Division of Emergency Medicine, Boston Children's Hospital and Harvard Medical School, Boston, Mass.
Division of Emergency Medicine, Boston Children's Hospital and Harvard Medical School, Boston, Mass.
Acad Pediatr. 2019 Jul;19(5):542-548. doi: 10.1016/j.acap.2018.11.015. Epub 2019 Jan 16.
As both fever and pneumonia can be associated with tachypnea, we investigated the relationship between body temperature and respiratory rate (RR) in young children and whether temperature-adjusted RR enhances the prediction of pneumonia.
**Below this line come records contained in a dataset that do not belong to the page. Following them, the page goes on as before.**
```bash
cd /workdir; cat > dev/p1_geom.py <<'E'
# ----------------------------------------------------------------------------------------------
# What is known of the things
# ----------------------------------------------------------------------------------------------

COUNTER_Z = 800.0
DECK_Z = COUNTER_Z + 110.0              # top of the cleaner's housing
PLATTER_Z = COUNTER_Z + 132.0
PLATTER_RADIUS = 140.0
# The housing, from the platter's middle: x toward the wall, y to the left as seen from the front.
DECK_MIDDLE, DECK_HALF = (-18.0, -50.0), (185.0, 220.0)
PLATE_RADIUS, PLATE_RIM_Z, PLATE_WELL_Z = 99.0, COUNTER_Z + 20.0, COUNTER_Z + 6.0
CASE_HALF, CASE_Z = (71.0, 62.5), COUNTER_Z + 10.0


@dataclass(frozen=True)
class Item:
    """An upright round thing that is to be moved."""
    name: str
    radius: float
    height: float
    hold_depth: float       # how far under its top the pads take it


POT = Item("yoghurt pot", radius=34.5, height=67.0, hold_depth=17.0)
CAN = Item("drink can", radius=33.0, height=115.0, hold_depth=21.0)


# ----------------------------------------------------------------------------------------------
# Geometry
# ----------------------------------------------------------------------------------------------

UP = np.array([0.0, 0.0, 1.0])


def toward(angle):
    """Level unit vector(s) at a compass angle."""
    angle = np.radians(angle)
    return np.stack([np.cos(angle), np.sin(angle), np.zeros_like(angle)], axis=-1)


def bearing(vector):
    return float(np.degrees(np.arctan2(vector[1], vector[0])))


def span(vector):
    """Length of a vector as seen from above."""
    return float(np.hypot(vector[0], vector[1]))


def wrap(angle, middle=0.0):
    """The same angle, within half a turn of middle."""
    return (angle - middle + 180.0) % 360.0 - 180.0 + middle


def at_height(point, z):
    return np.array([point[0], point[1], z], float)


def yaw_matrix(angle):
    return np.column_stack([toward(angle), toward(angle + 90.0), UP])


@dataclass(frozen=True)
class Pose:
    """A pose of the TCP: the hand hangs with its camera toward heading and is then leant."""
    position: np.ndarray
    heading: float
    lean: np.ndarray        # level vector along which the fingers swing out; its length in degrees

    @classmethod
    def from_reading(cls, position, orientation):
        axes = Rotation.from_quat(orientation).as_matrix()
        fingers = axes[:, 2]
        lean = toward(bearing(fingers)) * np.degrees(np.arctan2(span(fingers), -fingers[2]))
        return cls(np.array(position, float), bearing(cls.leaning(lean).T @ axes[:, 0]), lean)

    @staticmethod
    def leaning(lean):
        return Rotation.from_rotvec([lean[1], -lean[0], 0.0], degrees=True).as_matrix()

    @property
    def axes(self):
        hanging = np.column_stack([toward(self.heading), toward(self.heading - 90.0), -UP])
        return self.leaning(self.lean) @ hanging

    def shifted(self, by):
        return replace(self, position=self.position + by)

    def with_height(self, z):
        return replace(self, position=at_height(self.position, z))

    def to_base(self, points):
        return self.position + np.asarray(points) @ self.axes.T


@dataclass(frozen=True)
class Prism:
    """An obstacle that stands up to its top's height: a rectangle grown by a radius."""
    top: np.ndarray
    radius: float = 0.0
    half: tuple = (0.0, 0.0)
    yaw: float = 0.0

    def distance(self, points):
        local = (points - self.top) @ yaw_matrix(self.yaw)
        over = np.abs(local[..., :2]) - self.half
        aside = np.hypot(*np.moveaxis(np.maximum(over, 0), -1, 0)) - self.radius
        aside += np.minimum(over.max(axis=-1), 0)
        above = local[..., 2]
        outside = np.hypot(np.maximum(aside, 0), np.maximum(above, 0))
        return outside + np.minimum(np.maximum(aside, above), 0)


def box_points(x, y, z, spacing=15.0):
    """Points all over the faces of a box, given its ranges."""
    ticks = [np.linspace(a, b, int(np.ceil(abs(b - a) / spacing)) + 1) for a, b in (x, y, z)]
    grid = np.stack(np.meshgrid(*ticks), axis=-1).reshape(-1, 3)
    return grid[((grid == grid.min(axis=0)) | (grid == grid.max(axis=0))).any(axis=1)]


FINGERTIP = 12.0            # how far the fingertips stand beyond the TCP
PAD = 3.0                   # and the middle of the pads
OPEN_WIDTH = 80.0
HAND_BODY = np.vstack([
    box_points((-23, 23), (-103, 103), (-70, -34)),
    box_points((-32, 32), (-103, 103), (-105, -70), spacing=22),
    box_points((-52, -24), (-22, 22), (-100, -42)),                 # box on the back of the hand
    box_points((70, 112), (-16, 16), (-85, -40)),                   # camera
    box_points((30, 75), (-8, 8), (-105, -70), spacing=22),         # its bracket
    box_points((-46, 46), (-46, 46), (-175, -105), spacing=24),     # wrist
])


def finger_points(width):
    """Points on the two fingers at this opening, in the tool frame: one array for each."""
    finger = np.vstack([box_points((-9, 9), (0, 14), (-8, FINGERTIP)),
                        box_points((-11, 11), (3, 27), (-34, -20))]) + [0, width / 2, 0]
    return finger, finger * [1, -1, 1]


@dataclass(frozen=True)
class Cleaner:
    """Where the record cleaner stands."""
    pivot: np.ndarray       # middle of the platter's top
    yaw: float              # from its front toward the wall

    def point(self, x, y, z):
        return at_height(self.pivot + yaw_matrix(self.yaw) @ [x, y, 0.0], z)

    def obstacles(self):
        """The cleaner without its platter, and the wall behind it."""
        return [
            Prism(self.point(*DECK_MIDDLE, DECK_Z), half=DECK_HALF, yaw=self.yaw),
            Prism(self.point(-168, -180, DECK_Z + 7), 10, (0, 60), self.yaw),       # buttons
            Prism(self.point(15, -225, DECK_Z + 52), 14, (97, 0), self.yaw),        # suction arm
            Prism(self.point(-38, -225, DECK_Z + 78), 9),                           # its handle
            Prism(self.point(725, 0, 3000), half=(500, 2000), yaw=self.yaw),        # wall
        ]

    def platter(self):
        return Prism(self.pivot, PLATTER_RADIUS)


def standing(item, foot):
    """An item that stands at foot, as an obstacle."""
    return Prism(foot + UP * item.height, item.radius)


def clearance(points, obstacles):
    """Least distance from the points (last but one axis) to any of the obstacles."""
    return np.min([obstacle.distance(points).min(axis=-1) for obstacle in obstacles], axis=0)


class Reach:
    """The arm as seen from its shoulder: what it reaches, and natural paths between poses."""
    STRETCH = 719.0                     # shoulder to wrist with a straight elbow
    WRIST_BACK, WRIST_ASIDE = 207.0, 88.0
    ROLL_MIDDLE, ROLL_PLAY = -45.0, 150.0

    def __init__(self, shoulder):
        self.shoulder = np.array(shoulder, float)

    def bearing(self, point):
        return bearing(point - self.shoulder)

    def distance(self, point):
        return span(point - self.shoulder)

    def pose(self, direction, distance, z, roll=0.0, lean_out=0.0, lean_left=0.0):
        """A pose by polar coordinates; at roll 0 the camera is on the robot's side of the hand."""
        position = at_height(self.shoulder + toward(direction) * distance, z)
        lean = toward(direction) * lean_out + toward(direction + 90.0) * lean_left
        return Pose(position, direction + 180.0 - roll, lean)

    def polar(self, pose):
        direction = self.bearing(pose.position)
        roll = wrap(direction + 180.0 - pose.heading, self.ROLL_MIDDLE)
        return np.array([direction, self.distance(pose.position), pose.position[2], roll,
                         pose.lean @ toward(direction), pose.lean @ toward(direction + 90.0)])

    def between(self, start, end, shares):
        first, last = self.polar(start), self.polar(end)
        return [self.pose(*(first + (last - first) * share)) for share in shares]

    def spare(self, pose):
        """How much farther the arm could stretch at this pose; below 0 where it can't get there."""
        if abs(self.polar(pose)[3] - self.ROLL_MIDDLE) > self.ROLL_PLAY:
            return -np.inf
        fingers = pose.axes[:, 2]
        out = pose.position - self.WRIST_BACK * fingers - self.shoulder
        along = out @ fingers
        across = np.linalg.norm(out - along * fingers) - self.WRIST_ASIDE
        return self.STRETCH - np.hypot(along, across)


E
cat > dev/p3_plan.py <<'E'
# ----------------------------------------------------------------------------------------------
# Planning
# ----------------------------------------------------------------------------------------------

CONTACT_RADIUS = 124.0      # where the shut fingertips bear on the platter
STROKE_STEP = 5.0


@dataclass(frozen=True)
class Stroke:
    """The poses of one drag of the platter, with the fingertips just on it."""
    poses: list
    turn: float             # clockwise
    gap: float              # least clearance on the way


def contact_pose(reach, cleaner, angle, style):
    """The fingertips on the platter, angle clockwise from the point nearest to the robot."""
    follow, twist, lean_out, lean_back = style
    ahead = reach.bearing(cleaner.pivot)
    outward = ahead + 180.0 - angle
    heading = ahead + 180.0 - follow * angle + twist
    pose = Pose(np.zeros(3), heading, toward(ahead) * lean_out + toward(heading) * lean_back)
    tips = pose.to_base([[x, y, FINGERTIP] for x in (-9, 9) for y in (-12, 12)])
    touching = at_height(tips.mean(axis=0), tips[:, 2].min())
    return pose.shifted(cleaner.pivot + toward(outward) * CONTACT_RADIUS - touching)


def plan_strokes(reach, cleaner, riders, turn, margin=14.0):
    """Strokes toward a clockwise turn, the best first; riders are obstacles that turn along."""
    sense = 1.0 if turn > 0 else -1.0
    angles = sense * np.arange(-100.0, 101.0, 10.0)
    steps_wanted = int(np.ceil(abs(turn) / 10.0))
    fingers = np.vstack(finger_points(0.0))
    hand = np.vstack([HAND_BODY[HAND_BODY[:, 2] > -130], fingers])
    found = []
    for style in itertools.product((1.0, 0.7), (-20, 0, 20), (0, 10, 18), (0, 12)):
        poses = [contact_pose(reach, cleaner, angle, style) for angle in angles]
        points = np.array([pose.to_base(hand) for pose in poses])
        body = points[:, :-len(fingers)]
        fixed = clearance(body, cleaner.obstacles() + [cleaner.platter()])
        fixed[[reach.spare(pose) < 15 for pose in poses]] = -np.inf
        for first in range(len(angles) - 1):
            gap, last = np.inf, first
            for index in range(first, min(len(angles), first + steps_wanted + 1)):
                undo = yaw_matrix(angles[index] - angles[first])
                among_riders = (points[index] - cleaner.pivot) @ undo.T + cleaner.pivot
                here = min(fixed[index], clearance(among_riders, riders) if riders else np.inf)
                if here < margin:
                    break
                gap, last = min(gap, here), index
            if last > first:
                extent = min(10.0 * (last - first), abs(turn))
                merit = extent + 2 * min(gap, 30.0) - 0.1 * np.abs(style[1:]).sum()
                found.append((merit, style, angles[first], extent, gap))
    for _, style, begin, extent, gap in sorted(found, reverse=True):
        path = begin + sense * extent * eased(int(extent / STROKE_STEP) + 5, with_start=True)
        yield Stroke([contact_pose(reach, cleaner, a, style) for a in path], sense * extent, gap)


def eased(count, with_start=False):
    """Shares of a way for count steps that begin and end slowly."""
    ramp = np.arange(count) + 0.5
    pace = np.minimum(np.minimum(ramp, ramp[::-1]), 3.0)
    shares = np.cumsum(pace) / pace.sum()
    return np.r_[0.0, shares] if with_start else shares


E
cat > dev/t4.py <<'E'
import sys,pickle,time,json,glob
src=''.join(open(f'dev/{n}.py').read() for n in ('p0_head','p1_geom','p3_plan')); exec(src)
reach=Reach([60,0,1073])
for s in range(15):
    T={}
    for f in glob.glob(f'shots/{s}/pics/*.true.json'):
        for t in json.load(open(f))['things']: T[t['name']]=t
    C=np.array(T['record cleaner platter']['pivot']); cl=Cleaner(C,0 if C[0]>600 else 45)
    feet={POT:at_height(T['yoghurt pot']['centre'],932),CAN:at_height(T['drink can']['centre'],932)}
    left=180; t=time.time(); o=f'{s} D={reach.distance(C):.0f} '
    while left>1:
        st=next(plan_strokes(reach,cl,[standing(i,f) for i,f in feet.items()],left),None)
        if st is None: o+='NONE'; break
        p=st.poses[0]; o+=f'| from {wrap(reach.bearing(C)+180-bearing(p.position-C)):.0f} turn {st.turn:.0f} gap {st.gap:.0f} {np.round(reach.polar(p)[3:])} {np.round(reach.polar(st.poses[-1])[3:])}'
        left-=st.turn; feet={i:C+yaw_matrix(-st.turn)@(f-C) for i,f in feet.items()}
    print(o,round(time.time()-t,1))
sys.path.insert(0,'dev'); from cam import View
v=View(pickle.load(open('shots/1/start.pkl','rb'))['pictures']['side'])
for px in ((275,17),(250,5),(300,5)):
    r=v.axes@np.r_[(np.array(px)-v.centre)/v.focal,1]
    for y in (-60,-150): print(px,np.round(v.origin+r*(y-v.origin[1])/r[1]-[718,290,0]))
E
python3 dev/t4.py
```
In this retrospective cross-sectional analysis of 91,429 children < 5 years of age presenting to an urban pediatric emergency department, the relationship between triage RR and temperature was analyzed using regression analysis. We assessed the predictive value of temperature-adjusted RR for the diagnosis of pneumonia; diagnostic performance was evaluated for continuous RR as well as World Health Organization (WHO) age-based RR thresholds.
The mean RR increased 2.6 breaths/minute for each 1°C increase in temperature. Interpatient variability was comparatively large; at any temperature, the interquartile range (75th percentile minus 25th percentile) varied from 4 to 16 breaths/minute. For predicting pneumonia, temperature- and age-adjusted RR was superior to age-adjusted RR: area under the curve (AUC) = 0.76 (95% confidence interval [CI], 0.75-0.78) versus AUC = 0.73 (95% CI, 0.72-0.75), respectively. Using WHO RR criteria, temperature-adjusted RR improved diagnostic discrimination, as the AUC increased from 0.58 (95% CI, 0.57-0.59) to 0.72 (95% CI, 0.70-0.73).
The effects of temperature on respiratory rate are modest, with a mean increase of 2.6 breaths/minute for each 1°C rise in temperature. Despite considerable interpatient variability in respiratory rates by temperature, temperature adjustment improves the diagnostic value of respiratory rate for pneumonia.
发热和肺炎均可导致呼吸急促,本研究旨在探讨小儿体温与呼吸频率(RR)之间的关系,以及体温校正 RR 是否能提高肺炎预测的准确性。
本回顾性横断面分析纳入了 91429 名年龄<5 岁、因急性病就诊于城市儿科急诊的患儿,采用回归分析评估分诊 RR 与体温之间的关系。我们评估了校正 RR 对肺炎诊断的预测价值;连续 RR 和世界卫生组织(WHO)基于年龄的 RR 界值均用于评估诊断性能。
体温每升高 1°C,RR 平均增加 2.6 次/分钟。患者间 RR 差异较大;在任何体温下,RR 的四分位间距(75%分位数与 25%分位数之差)在 4 至 16 次/分钟之间。校正 RR 优于校正年龄后的 RR 预测肺炎的能力:曲线下面积(AUC)分别为 0.76(95%置信区间[CI],0.75-0.78)和 0.73(95% CI,0.72-0.75)。使用 WHO 的 RR 标准,校正 RR 可提高诊断区分度,AUC 从 0.58(95% CI,0.57-0.59)增加到 0.72(95% CI,0.70-0.73)。
体温对 RR 的影响较小,体温升高 1°C,RR 平均增加 2.6 次/分钟。尽管 RR 随体温变化存在较大的个体间差异,但校正体温可提高 RR 对肺炎的诊断价值。